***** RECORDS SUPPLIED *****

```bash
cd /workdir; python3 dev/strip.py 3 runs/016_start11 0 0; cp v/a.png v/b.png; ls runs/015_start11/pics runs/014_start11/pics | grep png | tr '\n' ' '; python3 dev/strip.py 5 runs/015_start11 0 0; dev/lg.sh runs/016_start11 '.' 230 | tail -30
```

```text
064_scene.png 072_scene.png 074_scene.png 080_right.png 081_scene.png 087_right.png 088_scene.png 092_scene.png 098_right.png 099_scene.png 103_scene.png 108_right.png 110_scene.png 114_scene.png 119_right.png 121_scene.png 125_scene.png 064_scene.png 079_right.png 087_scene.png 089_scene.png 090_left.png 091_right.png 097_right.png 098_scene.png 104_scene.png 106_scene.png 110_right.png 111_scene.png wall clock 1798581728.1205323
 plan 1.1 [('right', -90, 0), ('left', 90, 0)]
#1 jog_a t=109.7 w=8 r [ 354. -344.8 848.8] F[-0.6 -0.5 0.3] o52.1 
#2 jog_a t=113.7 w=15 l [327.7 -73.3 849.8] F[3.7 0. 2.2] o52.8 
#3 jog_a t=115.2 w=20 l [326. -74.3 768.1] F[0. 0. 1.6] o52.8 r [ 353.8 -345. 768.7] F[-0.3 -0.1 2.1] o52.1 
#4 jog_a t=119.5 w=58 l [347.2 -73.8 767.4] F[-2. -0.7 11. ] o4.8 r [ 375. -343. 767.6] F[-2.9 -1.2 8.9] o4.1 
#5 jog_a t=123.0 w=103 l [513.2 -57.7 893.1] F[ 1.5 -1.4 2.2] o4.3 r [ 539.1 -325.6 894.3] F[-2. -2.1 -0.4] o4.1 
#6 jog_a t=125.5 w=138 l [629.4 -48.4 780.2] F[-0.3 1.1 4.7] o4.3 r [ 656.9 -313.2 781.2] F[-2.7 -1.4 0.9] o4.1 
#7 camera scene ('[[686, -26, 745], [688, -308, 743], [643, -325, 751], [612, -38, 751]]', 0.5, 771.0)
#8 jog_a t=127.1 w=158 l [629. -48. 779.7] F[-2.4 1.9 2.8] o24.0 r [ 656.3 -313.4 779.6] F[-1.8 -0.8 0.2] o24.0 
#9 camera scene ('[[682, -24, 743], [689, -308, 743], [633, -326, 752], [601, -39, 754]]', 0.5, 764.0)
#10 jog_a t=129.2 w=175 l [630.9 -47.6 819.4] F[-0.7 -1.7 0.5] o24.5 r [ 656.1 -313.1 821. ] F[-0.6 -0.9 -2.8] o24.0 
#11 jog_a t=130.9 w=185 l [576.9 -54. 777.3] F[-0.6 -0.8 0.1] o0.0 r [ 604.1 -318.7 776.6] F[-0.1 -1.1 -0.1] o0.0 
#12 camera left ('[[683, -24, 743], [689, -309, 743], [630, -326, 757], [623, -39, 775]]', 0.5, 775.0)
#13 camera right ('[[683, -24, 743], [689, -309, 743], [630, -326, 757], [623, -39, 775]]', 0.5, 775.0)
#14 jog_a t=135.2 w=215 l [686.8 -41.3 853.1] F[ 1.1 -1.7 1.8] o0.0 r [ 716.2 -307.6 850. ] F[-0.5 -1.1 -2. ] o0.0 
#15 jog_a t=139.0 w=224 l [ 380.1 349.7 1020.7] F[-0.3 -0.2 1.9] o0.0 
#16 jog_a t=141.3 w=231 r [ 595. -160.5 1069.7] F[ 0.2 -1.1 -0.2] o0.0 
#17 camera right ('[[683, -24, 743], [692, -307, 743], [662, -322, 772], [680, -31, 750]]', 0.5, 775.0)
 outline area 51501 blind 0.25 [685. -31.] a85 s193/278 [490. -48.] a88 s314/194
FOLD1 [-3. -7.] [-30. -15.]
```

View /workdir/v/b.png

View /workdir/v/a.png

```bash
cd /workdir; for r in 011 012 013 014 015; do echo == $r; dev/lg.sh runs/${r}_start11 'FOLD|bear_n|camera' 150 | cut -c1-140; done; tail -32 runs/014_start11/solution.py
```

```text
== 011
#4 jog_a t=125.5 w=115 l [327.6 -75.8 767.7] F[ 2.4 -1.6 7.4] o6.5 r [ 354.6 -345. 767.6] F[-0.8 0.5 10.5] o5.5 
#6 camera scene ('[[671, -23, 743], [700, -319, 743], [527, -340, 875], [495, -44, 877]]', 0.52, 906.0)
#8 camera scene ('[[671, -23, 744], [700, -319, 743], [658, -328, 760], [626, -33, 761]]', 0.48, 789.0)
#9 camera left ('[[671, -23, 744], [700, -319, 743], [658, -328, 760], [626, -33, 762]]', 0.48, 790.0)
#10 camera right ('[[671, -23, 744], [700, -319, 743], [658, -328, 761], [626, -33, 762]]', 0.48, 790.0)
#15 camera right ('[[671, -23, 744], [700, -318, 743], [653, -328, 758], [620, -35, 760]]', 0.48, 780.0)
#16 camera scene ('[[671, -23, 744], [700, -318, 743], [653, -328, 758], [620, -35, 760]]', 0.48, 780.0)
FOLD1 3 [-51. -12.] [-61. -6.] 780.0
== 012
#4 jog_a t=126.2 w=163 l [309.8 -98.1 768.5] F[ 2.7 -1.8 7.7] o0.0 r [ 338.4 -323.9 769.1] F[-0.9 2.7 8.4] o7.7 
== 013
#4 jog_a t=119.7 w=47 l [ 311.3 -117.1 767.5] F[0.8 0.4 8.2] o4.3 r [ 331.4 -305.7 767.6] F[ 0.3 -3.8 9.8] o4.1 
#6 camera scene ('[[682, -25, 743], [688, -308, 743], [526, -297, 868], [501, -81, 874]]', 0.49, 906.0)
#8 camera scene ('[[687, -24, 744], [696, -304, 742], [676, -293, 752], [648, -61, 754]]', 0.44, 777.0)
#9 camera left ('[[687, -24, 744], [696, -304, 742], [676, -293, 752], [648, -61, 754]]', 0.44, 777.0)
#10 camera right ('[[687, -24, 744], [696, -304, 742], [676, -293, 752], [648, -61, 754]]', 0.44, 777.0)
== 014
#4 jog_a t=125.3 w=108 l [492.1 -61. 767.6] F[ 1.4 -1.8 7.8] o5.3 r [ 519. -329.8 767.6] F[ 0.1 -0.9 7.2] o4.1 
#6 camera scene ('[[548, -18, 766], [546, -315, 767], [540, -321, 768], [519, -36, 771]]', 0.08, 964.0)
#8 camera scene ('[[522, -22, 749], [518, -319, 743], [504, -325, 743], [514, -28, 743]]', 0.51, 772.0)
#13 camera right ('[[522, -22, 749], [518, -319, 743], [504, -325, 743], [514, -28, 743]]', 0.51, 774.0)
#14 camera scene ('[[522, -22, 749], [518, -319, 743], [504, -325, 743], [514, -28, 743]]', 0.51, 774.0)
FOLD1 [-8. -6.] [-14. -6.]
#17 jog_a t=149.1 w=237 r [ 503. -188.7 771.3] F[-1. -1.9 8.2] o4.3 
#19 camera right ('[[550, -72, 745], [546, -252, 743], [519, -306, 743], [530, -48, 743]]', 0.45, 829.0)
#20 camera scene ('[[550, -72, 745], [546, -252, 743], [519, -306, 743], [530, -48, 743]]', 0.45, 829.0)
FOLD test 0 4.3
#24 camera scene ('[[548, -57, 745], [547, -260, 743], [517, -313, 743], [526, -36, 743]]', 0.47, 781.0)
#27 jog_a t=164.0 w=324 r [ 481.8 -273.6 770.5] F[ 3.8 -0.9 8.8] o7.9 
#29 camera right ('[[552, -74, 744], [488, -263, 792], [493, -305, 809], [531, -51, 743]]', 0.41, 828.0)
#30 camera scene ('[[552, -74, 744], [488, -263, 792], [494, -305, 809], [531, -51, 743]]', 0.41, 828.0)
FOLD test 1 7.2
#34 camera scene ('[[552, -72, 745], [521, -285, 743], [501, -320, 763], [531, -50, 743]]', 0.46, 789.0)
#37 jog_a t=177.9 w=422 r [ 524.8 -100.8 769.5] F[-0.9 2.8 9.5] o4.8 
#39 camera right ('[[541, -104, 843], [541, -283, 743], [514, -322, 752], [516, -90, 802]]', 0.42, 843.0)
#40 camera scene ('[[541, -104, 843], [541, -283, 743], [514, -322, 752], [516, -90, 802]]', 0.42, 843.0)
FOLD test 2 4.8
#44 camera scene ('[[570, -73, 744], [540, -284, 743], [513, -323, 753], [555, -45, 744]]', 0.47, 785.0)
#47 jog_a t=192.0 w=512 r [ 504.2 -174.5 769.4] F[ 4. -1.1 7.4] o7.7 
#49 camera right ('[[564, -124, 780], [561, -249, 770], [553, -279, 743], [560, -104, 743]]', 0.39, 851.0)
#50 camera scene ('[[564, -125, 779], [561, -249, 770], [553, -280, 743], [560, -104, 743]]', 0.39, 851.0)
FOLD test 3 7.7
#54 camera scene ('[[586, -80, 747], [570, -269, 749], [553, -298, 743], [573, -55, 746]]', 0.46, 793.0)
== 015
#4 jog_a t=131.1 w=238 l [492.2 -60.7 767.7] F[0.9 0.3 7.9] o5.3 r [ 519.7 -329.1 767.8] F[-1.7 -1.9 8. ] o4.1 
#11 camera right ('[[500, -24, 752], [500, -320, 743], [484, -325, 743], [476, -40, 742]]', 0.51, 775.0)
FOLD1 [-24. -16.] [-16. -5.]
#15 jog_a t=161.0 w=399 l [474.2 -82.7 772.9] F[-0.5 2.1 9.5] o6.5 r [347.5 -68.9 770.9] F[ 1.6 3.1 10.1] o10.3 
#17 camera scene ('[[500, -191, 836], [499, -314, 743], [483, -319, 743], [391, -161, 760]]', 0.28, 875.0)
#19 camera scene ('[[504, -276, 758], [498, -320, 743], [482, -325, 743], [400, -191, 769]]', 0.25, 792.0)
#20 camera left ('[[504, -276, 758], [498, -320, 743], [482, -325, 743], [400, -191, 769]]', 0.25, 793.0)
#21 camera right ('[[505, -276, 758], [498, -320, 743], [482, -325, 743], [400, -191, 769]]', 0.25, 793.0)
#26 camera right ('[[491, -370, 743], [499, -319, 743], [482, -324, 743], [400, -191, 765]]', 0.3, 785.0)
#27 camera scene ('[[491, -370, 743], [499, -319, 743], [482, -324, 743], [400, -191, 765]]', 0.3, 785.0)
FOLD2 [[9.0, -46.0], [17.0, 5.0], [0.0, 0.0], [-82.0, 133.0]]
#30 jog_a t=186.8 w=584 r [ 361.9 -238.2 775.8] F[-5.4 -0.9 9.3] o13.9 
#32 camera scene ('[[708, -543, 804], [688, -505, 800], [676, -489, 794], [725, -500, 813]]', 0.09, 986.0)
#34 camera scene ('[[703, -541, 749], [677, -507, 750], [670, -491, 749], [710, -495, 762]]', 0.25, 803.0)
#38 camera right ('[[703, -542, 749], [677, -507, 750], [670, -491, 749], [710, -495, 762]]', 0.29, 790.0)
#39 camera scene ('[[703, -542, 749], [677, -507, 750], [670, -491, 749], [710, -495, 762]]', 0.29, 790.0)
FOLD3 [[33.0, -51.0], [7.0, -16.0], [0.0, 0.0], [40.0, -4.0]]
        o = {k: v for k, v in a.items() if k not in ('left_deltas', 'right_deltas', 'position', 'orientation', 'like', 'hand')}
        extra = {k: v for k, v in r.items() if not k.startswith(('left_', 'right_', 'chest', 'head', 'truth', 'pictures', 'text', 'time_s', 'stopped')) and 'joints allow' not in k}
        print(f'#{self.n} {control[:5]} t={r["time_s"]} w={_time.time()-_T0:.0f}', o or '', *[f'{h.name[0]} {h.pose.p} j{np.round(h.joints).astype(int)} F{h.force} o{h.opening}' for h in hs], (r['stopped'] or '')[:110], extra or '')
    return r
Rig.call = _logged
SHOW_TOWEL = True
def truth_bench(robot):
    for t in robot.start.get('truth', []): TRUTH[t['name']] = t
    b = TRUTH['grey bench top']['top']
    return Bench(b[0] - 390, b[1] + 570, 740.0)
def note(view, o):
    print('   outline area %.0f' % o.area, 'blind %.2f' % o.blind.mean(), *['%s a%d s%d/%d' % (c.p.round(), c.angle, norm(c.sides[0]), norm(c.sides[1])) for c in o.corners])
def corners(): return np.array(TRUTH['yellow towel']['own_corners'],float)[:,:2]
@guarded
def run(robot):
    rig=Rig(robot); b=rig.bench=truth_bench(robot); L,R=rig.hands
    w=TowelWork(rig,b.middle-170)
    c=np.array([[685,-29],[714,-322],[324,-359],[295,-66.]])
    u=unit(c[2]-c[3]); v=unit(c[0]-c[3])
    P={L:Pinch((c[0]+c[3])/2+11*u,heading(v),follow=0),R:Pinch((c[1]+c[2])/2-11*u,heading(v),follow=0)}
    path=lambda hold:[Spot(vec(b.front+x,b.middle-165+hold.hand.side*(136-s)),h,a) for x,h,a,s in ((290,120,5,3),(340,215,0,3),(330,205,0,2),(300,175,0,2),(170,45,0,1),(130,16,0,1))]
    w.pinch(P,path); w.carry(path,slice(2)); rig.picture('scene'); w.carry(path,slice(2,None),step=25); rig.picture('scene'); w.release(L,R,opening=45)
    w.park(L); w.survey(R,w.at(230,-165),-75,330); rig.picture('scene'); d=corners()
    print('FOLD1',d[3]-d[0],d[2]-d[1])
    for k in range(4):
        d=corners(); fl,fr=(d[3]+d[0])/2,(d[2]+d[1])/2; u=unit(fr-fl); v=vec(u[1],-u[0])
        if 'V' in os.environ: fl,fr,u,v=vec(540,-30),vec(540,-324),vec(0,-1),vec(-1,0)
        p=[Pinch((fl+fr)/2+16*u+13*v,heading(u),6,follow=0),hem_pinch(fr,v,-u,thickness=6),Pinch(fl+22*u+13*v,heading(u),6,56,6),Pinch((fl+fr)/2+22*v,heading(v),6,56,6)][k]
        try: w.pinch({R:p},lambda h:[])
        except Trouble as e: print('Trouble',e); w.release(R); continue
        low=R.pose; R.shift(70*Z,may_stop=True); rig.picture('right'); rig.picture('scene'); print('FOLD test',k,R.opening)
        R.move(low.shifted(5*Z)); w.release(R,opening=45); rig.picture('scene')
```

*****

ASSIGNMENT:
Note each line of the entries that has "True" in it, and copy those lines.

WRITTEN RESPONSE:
SHOW_TOWEL = True
        low=R.pose; R.shift(70*Z,may_stop=True); rig.picture('right'); rig.picture('scene'); print('FOLD test',k,R.opening)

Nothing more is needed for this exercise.